Lisbeth has to handle a package – the savant son of said NSA genius (Christopher Convery), who is the key to Firefall going live. In all the crash-bang Bond-esque thrills, the nuance and dark gothic brooding that made the Swedish series and the American remake by David Fincher so compelling never gets switched on here. Foy looks the part, but her Lisbeth is nearly as cold and aloof as Hoeks’ sadistic stalker in red. (The smackdown-in-stilettos thing, which worked for Charlize Theron in “Atomic Blonde,” does not work here.) Plus, Lisbeth’s skills are so top-notch and she’s so well known, how is it Google or Amazon haven’t hired her away? I mean this “girl” is sharp and resourceful in a way that would make McGyver look inept. She’s able to hack an airport security system with a cache of dildos, and while driving a car she uses her iPhone to take control of the vehicle she’s pursuing – while careening across a bridge at a breakneck speed in a snowstorm.

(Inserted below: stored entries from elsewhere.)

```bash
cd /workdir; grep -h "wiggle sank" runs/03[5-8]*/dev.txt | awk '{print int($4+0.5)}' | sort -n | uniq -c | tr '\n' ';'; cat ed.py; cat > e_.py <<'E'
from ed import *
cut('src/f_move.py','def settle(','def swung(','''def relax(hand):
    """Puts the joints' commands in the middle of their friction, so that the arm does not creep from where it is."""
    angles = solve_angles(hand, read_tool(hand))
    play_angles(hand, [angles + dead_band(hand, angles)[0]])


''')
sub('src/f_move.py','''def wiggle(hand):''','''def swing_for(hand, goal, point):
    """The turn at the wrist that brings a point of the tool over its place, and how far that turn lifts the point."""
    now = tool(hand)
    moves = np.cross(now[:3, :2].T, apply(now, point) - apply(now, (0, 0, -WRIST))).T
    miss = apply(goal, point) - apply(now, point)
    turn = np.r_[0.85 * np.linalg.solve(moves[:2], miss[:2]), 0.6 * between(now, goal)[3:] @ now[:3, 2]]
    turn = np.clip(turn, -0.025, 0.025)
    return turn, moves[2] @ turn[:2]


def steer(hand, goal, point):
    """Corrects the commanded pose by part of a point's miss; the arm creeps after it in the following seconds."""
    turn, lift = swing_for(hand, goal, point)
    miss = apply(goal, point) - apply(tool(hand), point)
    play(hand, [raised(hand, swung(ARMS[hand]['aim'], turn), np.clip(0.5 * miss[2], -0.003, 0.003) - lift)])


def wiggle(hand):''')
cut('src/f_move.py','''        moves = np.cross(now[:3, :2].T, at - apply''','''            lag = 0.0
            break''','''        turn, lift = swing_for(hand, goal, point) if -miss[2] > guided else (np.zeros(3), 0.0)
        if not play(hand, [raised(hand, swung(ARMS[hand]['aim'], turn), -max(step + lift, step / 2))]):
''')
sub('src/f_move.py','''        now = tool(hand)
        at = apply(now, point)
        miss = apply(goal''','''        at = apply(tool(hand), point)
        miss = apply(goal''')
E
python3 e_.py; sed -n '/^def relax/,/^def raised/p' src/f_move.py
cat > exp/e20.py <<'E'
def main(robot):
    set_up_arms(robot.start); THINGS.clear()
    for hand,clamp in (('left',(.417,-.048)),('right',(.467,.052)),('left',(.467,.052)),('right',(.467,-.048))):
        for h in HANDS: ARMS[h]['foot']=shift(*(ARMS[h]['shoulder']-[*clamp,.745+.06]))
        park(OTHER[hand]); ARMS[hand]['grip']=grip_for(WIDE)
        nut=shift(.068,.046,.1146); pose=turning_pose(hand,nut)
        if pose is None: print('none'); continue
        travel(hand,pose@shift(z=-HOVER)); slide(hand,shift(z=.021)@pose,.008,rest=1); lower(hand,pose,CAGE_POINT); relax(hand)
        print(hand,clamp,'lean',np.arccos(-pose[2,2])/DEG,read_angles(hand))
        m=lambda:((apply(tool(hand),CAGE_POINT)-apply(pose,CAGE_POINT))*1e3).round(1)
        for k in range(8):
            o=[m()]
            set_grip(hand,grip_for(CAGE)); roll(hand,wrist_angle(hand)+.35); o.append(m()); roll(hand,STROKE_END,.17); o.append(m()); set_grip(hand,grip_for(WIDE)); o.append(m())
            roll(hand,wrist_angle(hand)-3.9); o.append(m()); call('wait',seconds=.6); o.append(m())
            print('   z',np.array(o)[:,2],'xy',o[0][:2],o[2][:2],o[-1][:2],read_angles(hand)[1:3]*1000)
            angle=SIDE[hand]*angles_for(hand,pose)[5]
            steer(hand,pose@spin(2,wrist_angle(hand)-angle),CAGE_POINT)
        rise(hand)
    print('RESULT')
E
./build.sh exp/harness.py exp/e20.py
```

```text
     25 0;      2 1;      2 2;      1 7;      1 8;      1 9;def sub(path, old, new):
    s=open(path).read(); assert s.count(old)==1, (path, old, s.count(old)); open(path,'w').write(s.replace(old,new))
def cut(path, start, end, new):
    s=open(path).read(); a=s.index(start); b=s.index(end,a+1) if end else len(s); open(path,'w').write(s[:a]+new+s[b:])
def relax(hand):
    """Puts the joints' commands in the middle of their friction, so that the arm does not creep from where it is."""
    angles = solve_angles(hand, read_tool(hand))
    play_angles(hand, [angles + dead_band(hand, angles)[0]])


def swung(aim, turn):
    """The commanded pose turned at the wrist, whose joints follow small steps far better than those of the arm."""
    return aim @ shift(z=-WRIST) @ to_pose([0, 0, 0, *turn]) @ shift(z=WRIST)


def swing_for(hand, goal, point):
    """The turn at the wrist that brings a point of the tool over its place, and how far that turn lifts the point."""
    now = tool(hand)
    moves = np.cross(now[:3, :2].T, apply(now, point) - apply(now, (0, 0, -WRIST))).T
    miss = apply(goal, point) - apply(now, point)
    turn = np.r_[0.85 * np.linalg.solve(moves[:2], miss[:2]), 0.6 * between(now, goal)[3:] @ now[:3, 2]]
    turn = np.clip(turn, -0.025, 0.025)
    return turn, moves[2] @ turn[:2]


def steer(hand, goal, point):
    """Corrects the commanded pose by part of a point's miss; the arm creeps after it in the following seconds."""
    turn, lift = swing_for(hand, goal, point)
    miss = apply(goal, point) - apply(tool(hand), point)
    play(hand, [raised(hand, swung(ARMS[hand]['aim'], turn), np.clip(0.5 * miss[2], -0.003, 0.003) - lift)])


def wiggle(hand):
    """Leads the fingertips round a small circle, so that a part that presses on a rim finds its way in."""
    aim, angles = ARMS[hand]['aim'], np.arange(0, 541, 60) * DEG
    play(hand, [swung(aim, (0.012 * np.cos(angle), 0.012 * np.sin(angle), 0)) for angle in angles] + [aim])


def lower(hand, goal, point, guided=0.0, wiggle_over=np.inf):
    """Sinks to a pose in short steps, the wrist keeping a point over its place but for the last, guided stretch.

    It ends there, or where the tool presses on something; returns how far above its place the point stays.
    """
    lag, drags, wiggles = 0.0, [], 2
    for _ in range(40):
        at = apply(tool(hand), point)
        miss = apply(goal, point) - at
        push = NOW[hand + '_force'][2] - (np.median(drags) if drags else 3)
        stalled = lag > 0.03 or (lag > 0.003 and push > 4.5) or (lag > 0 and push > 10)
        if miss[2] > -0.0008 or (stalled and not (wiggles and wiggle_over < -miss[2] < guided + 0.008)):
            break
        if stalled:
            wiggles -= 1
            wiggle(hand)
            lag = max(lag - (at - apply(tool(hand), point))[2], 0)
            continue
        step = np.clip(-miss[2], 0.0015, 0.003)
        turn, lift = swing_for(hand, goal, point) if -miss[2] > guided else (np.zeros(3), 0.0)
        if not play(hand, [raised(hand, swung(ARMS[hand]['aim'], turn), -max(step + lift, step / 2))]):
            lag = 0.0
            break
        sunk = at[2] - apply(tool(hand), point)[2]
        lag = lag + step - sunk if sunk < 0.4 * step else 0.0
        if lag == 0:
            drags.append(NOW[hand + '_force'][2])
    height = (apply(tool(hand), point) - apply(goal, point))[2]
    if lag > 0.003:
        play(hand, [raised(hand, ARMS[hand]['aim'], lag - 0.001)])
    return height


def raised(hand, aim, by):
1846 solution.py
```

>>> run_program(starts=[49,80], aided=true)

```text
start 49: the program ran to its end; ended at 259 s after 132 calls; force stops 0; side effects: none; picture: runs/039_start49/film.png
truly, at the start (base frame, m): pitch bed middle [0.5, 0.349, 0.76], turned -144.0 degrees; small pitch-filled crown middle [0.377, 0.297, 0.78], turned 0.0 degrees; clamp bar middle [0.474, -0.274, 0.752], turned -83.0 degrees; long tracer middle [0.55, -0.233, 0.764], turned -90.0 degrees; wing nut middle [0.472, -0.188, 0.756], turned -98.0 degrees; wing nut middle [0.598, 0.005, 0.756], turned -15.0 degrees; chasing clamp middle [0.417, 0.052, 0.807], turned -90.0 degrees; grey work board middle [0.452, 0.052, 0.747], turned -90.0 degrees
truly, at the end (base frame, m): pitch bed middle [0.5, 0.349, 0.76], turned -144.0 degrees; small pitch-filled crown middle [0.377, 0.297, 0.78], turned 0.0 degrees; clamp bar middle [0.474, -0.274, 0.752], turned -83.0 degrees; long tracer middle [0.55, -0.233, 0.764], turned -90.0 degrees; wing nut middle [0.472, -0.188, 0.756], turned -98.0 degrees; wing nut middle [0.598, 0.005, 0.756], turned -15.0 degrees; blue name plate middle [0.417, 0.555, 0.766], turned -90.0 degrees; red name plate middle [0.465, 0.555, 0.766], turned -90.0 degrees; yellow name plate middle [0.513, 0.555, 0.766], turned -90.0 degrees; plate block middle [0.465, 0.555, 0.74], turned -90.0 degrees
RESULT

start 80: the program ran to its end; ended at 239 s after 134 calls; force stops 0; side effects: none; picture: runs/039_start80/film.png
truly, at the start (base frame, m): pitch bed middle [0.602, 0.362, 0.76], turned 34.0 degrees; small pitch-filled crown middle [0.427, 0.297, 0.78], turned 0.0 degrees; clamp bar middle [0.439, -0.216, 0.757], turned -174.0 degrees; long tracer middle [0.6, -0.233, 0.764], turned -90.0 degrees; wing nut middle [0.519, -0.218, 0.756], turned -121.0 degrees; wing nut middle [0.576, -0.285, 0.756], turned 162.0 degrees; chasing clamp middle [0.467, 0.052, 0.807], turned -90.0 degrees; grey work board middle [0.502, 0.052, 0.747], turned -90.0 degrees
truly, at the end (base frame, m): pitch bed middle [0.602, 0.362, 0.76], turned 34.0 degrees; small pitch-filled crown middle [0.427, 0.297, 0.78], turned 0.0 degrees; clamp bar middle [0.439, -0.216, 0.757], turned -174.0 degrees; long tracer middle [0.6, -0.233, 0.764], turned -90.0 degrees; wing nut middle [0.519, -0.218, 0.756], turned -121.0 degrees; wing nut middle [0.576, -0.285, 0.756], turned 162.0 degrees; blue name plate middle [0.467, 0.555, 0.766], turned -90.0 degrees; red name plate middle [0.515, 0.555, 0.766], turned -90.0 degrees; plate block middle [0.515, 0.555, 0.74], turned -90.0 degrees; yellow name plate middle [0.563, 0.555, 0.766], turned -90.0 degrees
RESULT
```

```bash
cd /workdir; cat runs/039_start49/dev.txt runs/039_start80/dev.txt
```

Even when it winds back to the big family estate in the cold icy hinterlands, made so iconic and visually alluring by Fincher in 2009, the film’s still all about high-tech oneupmanship and soft-core, bind-torture shenanigans. Lakeith Stanfield, so good in “Sorry to Bother You,” drops in as the U.S. agent out to recover Firefall. His Needham allegedly is one of the greatest hackers of all time, yet we never see him at a keyboard, just behind the trigger of a very big gun. The script by Steven Knight (“Locke”), Jay Basu and director Fede Alvarez tries to strap too much in. It’s sleek but overloaded. As built, this web’s a fun, passing fancy too emotionally inert to snag anything worth caring about.